The NDA is a comprehensive application that provides data and information about the drug, including its chemistry, manufacturing, controls, preclinical studies, clinical studies, labeling, and proposed use of the drug. The application must demonstrate the safety and effectiveness of the drug for its intended use and provide information on the potential risks and benefits of the drug.

Abbreviated New Drug Application (ANDA)

An Abbreviated New Drug Application (ANDA) is a regulatory submission that a pharmaceutical company must submit to the U.S. Food and Drug Administration (FDA) to obtain approval for a generic drug.

 

Unlike a New Drug Application (NDA) which is required for new drugs, an ANDA is submitted for a generic version of a drug that has already been approved by the FDA. The ANDA must demonstrate that the generic drug is equivalent to the reference-listed drug (RLD) in terms of safety, efficacy, and quality.

 

The ANDA must include data and information on the drug's chemistry, manufacturing, and controls, as well as bioequivalence studies that demonstrate the drug is absorbed into the bloodstream at the same rate and to the same extent as the RLD.

Investigational New Drugs (IND)

Investigational New Drugs (INDs) are regulatory submissions that a pharmaceutical company must submit to the U.S. Food and Drug Administration (FDA) to conduct clinical trials of a new drug in humans.

 

An IND includes data and information about the drug's chemistry, manufacturing, and controls, as well as preclinical data and information from animal studies.
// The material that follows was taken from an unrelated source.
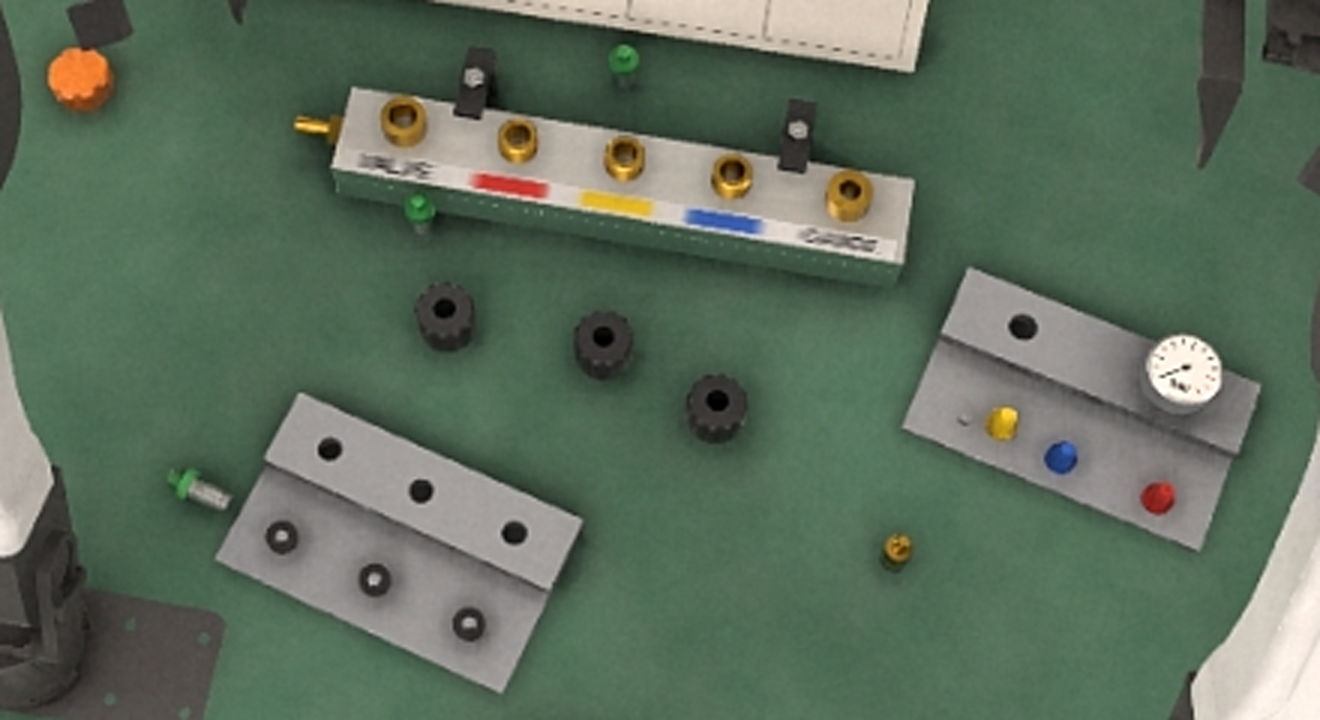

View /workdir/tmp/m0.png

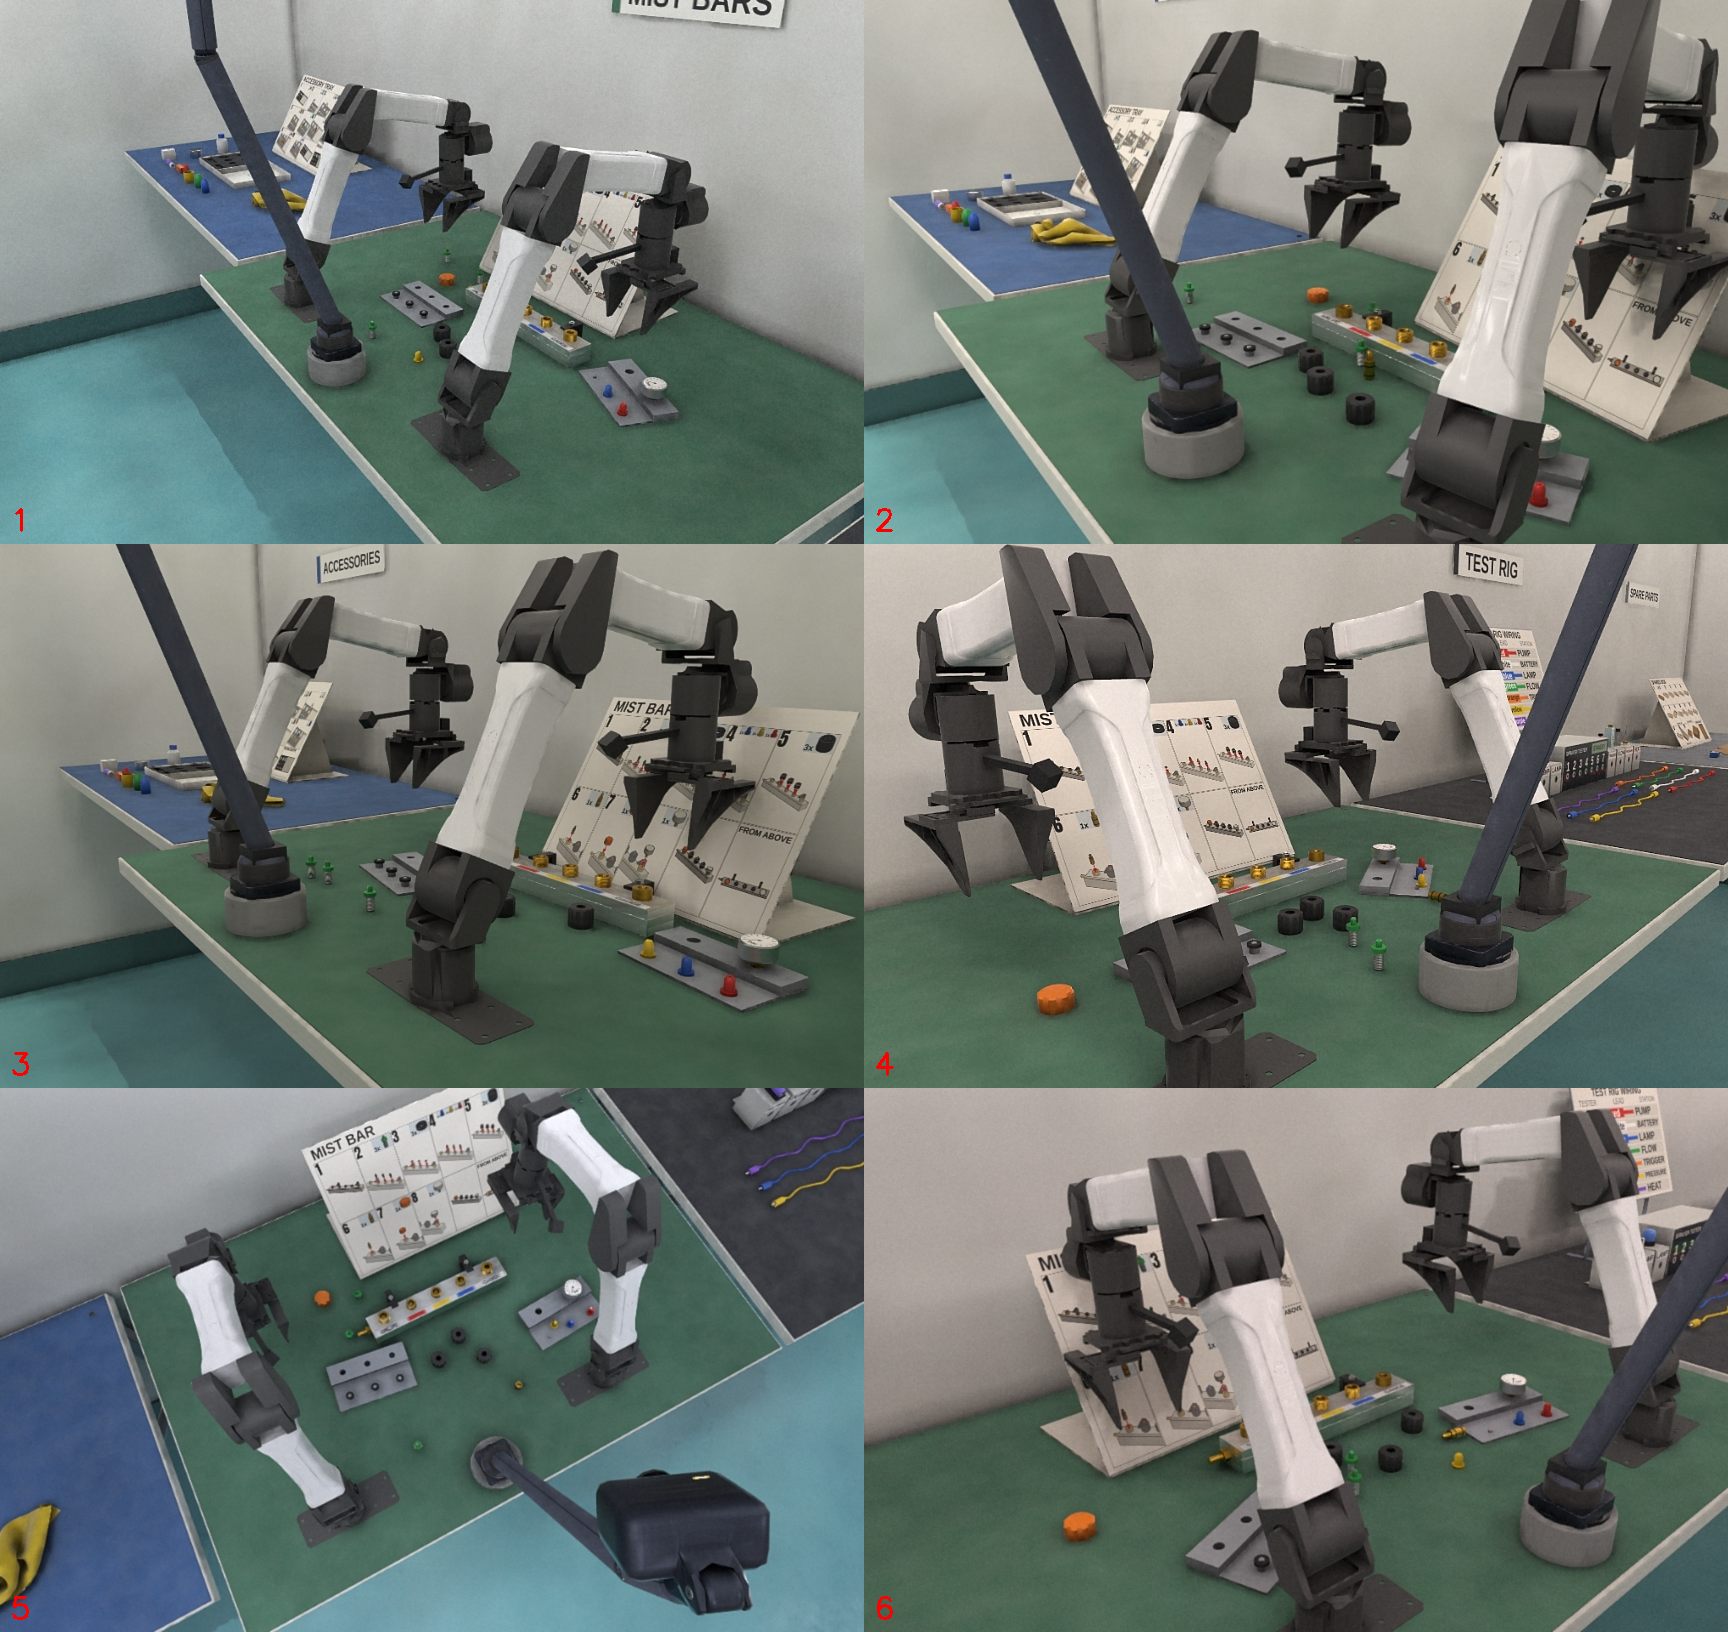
The submission also includes a detailed plan for the clinical trials, including the study design, the number of patients to be enrolled, and the endpoints to be measured.

 

The FDA reviews the IND and provides feedback to the pharmaceutical company. If the FDA allows the clinical trial to proceed, the pharmaceutical company can begin testing the drug in humans.

Drug Master File (DMF)

A Drug Master File (DMF) is a regulatory submission that contains confidential information about the manufacturing, processing, packaging, and storing of a drug product or its components. The DMF is submitted to the U.S. Food and Drug Administration (FDA) by a drug manufacturer or supplier.

 

The DMF is used by the FDA to review information about a drug product or its components without revealing the information to the public. The information in the DMF can be used to support a New Drug Application (NDA), Abbreviated New Drug Application (ANDA), or Biologics License Application (BLA) submitted by another company.

 

The DMF can include information on the drug substance, drug product, analytical methods, packaging materials, and stability data. The DMF is not a substitute for an NDA, ANDA, or BLA but rather is a supplement to these applications.

 

The DMF system is designed to help streamline the drug approval process by allowing multiple companies to reference the same information about a drug product or its components. This reduces the burden on drug manufacturers and helps ensure that the FDA has access to all necessary information to make informed decisions about drug approval and safety.